Whatever, I'm out to buy shoes, who's with me.

Informal forms

C.K. Williams developed and, I think, beat into the ground a pretty interesting 8 line form that, when matched with his long line and wacked diction, did more than a few neat things. My go-to example of this technique is "The Modern" from Flesh & Blood.

Its skin tough and impliable as scar, the pulp out of focus, weak, granular, powdery, blank,
this tomato I’m eating—wolfing, stuffing down: I’m so hungry—is horrible and delicious.
Don’t tell me, I know all about it, this travesty-sham; I know it was plucked green and unripe,
then was locked in a chamber and gassed so it wouldn’t rot till I bought it but I don’t care:
I was so famished before, I was sucking sweat from my arm and now my tomato is glowing inside me.
I muscle the juice through my teeth and the seeds to the roof of my mouth and the hard,
scaly scab of where fruit met innocent stem and was torn free I hold on my tongue and savor,
a coin, a dot, the end of a sentence, the end of the long improbable utterance of the holy and human.


Lines 6 & 7 tilt the whole shebangabang toward its conclusion. It's deceptively complex in terms of the syntactic suspension it creates. I've tried to replicate this effect more than a few times and ended up with short poems built from long sentences with nary the sharp syntax-matched-to-epiphanic-moment effect Chuck here pulls off. Serves one right for imitating / flattering another's form.

Tonight's question then I guess is whether you have a form you love to love, to hate, or to shamelessly practice in the privacy of your own desk-space. Mirror poems, endwords that finish one line as they begin another, the dreaded double abecdarian - hmm, I wonder if the Double Abecedarians would be a good band name? - and plus where does voice couple with this notion of new / adapted forms?
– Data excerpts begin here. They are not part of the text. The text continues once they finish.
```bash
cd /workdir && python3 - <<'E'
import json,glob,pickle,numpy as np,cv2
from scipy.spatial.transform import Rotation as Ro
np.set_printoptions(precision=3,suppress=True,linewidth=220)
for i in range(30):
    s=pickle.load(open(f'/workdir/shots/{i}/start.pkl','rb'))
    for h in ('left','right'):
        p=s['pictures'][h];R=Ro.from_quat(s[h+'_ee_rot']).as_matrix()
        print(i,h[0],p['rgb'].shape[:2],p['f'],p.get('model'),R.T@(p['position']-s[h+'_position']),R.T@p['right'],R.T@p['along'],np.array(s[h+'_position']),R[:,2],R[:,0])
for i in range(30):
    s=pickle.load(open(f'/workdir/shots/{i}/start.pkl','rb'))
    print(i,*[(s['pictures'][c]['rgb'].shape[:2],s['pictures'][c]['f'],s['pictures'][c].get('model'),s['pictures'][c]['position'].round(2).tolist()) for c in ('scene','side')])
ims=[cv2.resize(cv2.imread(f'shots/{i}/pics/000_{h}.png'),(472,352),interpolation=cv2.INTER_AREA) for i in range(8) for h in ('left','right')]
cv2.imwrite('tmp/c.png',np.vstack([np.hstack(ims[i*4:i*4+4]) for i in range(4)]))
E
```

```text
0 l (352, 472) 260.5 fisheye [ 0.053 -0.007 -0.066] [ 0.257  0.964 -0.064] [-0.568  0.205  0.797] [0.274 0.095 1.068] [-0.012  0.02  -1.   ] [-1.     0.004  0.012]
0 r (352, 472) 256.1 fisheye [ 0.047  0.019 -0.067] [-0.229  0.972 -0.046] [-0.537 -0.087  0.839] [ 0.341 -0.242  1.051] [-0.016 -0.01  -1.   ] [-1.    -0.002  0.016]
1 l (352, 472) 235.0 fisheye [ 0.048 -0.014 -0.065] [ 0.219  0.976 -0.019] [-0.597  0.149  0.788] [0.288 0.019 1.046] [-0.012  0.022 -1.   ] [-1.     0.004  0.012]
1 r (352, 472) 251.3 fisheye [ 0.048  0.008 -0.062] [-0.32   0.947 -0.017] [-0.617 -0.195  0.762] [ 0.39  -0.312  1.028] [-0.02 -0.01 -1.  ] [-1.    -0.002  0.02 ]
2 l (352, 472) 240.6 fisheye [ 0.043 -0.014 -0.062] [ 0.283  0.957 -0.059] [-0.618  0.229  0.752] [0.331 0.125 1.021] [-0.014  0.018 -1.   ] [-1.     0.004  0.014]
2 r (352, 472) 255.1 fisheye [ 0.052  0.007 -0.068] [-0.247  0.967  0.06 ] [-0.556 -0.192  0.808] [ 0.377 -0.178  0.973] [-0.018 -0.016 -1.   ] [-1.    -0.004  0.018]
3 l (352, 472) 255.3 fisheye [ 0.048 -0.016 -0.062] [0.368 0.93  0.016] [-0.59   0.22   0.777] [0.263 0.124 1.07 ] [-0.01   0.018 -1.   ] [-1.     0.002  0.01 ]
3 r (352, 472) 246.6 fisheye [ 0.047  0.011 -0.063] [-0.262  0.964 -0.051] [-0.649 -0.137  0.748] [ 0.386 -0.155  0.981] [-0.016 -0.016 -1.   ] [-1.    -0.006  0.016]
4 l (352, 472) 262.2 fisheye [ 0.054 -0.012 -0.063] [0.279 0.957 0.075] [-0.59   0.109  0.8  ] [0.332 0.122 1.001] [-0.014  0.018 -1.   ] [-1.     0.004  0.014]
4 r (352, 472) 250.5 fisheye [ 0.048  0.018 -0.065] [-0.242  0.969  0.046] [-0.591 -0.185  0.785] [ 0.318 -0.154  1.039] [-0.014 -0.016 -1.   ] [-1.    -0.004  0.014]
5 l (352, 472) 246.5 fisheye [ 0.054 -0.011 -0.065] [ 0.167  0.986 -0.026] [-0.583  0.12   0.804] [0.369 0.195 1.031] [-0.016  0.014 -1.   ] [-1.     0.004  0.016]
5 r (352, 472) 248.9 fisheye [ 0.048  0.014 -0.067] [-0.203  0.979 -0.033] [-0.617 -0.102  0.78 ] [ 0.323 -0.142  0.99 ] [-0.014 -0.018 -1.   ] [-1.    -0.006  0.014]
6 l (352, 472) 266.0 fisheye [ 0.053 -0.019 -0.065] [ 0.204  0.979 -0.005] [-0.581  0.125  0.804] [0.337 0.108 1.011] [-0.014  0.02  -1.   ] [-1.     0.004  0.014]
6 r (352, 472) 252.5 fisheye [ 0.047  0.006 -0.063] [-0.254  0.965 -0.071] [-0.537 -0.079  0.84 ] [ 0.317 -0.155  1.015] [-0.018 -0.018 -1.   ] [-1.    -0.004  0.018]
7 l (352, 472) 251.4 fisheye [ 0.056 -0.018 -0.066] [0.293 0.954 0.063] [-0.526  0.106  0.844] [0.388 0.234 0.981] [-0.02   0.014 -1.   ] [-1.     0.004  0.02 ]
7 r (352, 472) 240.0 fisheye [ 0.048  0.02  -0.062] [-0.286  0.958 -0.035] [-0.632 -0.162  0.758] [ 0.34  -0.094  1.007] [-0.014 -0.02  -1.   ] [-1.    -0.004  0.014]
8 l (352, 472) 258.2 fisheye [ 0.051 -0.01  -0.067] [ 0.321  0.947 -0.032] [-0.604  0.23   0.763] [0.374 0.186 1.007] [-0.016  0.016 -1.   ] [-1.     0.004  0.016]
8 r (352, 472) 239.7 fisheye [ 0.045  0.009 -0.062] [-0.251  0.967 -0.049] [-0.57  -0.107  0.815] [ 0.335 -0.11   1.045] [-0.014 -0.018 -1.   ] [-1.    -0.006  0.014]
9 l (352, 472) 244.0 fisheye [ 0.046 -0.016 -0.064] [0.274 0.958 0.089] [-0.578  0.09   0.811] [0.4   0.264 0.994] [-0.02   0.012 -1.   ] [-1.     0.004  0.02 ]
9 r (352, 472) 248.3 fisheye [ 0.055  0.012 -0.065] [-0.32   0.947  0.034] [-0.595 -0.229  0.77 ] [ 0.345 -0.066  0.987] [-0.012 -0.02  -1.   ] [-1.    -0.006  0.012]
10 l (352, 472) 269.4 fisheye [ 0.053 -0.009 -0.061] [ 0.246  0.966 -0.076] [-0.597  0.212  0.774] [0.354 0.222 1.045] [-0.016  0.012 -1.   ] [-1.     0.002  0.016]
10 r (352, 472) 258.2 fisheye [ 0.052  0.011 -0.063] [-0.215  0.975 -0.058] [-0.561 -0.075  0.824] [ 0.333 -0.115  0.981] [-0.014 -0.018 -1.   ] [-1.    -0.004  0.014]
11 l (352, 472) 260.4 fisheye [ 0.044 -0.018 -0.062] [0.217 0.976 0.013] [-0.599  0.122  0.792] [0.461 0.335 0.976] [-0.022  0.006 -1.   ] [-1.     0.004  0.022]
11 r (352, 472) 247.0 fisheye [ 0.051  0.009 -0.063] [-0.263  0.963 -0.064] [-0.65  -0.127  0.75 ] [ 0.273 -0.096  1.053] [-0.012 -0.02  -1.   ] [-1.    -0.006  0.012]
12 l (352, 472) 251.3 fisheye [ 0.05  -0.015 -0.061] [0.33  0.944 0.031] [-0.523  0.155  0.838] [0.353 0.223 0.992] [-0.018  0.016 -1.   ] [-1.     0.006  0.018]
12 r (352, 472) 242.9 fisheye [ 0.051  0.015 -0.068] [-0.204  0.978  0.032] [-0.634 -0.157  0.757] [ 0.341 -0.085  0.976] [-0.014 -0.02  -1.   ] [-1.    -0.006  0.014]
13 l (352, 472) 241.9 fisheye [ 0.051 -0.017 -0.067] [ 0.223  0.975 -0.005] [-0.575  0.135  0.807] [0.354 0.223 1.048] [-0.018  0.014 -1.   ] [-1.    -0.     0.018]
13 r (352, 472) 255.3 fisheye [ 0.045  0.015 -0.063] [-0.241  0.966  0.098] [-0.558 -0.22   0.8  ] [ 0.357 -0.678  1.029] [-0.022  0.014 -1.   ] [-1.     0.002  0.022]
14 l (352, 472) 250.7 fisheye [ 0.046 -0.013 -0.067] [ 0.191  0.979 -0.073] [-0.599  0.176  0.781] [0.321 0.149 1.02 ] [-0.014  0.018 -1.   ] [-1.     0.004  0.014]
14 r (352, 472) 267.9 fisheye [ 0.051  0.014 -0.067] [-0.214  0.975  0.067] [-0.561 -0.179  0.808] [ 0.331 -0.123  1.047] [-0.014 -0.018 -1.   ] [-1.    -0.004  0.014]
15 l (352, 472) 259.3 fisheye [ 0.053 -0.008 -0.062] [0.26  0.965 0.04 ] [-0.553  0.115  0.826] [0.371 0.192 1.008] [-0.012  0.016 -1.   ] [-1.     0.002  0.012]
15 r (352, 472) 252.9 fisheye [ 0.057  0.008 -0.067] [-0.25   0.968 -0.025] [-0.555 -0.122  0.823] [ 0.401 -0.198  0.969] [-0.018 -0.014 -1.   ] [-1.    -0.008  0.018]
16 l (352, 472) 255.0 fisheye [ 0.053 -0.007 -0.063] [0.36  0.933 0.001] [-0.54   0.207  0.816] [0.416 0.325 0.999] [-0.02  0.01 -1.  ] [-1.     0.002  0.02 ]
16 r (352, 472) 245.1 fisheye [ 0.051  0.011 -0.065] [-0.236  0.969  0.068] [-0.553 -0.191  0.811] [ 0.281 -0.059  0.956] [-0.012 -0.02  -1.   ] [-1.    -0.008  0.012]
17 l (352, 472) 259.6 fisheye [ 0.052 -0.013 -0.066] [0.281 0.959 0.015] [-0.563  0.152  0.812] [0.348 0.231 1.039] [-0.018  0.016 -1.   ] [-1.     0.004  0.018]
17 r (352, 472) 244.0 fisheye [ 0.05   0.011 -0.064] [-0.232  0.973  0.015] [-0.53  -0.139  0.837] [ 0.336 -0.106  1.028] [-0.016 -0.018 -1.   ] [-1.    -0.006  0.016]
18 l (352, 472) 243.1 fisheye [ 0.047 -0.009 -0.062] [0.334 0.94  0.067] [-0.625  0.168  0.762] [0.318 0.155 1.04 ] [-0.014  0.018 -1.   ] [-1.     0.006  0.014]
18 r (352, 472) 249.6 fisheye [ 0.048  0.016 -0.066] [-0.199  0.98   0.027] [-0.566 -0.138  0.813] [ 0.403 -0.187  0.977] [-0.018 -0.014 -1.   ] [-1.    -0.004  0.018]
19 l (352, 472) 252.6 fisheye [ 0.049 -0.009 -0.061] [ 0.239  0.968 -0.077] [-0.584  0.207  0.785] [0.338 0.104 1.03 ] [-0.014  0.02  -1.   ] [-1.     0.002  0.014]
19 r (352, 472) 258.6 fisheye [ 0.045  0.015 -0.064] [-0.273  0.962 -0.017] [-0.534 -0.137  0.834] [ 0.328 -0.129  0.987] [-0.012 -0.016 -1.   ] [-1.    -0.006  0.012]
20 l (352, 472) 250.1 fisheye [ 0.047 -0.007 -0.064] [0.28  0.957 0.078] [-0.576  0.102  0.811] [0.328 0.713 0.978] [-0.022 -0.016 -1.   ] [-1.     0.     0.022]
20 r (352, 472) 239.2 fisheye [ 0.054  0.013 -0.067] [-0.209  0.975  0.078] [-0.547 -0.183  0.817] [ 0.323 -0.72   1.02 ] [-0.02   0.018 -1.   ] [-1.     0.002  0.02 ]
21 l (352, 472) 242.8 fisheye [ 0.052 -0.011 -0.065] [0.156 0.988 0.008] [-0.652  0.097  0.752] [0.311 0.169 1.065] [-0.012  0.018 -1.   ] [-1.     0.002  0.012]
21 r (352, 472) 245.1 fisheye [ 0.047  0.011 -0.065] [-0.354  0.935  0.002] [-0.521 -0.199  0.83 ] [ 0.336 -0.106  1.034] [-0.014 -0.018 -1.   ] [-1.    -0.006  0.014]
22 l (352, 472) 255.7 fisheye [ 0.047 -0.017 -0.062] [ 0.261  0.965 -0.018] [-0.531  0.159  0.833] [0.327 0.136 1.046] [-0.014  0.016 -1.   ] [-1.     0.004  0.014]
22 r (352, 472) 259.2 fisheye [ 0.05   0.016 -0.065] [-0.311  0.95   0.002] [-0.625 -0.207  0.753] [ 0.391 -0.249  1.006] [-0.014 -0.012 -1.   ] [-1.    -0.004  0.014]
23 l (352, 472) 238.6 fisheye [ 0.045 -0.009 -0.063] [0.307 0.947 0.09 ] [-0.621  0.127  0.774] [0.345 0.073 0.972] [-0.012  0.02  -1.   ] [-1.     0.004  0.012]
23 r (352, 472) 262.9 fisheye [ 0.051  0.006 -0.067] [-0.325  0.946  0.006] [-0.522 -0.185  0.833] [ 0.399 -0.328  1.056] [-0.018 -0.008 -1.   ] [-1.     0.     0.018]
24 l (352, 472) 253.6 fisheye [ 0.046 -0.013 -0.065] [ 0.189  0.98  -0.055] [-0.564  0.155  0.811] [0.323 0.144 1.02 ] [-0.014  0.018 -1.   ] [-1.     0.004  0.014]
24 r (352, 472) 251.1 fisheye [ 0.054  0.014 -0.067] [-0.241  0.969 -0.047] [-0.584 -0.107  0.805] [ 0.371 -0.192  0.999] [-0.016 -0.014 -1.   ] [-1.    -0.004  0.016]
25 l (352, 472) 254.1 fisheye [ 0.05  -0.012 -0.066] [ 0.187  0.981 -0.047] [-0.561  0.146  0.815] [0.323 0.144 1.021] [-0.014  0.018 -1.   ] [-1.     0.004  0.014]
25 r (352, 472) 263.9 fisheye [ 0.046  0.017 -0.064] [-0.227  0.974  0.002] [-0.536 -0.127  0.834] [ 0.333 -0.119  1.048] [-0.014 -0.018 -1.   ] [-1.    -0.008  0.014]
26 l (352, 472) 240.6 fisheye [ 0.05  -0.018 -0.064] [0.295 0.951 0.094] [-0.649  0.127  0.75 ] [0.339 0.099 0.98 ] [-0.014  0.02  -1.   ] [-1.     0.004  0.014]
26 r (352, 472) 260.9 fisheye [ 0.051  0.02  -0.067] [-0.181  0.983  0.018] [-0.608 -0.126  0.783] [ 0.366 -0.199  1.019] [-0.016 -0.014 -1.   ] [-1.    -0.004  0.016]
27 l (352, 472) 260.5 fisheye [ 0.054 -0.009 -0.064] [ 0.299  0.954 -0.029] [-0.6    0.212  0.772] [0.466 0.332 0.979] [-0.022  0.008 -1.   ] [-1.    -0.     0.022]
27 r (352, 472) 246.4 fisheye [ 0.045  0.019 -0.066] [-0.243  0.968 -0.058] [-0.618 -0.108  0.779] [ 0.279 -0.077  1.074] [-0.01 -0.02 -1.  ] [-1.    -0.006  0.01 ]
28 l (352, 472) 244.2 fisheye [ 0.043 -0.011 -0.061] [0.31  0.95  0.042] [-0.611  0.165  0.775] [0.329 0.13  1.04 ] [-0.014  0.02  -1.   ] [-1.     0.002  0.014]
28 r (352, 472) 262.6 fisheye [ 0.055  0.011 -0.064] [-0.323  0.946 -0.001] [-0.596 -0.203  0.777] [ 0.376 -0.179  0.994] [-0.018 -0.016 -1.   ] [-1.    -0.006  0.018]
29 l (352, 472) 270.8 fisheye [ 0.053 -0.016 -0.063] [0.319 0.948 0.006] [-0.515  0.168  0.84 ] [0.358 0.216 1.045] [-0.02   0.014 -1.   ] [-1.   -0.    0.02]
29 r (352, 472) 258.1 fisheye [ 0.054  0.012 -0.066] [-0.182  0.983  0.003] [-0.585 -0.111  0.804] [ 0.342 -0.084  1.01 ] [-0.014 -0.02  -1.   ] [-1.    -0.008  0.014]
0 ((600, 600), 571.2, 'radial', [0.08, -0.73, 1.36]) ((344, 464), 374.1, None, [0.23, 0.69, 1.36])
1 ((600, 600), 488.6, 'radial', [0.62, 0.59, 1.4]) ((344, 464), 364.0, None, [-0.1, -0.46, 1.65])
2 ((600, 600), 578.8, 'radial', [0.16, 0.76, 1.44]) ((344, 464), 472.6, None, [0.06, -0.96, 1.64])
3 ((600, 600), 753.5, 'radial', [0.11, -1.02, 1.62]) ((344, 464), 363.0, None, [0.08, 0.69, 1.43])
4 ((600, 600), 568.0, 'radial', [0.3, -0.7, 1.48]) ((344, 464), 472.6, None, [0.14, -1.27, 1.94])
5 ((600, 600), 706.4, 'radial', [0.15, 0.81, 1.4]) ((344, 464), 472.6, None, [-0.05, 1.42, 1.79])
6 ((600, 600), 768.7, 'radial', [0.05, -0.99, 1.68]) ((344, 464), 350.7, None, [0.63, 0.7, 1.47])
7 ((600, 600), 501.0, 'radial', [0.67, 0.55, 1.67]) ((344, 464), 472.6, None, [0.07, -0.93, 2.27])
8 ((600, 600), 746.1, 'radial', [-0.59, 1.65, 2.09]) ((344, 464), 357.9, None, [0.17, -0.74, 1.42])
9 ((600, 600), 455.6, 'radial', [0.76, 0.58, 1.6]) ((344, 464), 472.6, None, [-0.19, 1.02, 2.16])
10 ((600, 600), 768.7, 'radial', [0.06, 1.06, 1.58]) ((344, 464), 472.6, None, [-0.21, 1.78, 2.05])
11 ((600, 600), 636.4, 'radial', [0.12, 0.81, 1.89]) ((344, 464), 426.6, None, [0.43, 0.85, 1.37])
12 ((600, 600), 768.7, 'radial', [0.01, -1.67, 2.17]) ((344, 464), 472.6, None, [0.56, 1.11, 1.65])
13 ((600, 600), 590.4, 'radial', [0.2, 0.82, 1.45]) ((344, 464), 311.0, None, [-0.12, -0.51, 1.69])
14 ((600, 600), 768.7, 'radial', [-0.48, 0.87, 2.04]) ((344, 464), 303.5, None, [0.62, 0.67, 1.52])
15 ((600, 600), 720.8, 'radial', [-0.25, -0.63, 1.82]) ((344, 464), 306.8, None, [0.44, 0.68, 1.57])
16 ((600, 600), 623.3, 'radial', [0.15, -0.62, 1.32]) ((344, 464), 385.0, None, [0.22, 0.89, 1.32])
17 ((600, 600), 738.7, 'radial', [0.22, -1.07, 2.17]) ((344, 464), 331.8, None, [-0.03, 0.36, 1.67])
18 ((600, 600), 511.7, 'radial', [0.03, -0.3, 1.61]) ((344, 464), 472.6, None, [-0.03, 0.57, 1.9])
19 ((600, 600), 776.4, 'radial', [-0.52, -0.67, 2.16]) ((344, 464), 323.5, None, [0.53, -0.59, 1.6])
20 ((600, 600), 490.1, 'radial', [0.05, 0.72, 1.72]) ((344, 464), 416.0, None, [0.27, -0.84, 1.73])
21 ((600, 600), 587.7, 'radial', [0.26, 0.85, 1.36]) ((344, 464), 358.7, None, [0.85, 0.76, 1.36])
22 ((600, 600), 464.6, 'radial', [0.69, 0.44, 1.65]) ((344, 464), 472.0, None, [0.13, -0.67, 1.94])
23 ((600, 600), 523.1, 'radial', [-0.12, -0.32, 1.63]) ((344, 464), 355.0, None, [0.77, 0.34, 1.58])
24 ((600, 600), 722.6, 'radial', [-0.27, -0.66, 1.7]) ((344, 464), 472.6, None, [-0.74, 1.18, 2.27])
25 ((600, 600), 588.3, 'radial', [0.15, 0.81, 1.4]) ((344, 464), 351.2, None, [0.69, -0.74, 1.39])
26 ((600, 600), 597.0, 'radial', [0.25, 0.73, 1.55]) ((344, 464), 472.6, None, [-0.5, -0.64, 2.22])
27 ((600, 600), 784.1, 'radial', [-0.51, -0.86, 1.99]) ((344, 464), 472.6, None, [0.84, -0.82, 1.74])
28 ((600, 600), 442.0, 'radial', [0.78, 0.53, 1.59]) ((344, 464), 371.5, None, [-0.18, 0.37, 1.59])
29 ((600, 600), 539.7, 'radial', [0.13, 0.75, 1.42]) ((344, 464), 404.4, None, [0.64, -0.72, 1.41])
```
They seem distinct to me, although I'm not sure how much.

Time to settle into bed with I think three Oreos, milk, and Ashley VanDoorn's manuscript "Wonderlust." The Oreos are to help me understand the poems, like bud and fireworks.

Sunday, May 22, 2005

Not Wordsworth? Weird.

P. B. Shelley
You are Percy Bysshe Shelley! Famous for your
dreamy abstraction and your quirky verse,
you're the model "sensitive poet." A
vegetarian socialist with great personal charm
and a definite way with the love poem, you
remain an idol for female readers. There are
dozens of cute anecdotes about you, and I love
you.


Which Major Romantic Poet Would You Be (if You Were a Major Romantic Poet)?
brought to you by Quizilla

You're not the boss of me!

Wasn't good for much this morning. Tried to write a poem with nothing in my mind at all. Campbell McGrath thinks of the poem as a jet engine, and it runs through fuel (raw material) quickly. I like this. It's handy for identifying those moments when the fuel lines are bone-dry. So I wrote about roadkill. It sounds nothing like me. Sometimes I wonder about the "one-a-day" approach to writing poems. I can't sound the way I want to sound every day. Those days, I'll write something to keep off the rust, but inevitably ratchet up tension- & ennui-wise because I feel like my voice is (for that day) gone. Thoughts on this?

Then I ran 11 miles along the Willamette. Only once did I get the "On your left!" call from a cyclist. I so loathe that call. I know you're on my left, Cyclist. I've been running since your grandpappy was jitterbugging on Armistice Day. But the day: gorgeous. 50 degrees and intermittent sun makes the miles something of a joy. It turns out that I can access this system of paths even from out here on River Road, which I've always considered removed from the town proper. Makes me wish I'd had my bike not stolen in New York; I could have done far less driving this year. Back home, in the shower, allergies struck. Foolishly rubbed my eyes, which clamped shut and blinded me for the duration. Shaving blind is an adventure, let me tell you; I had to peek around the sideburns.

But the big news is that I've just finished my last academic paper for the foreseeable future. It compares the social & philosophical theories of Althusser (you're born into the ruling ideology and cannot escape it) and Gramsci (you can escape it if you foster the right kind of intellect in yourself and others; Marxism helps, nudge nudge). Its title is the title of this post. And that sentiment has ever rung true, but never quite as true as it does now. Mood: sorta lost.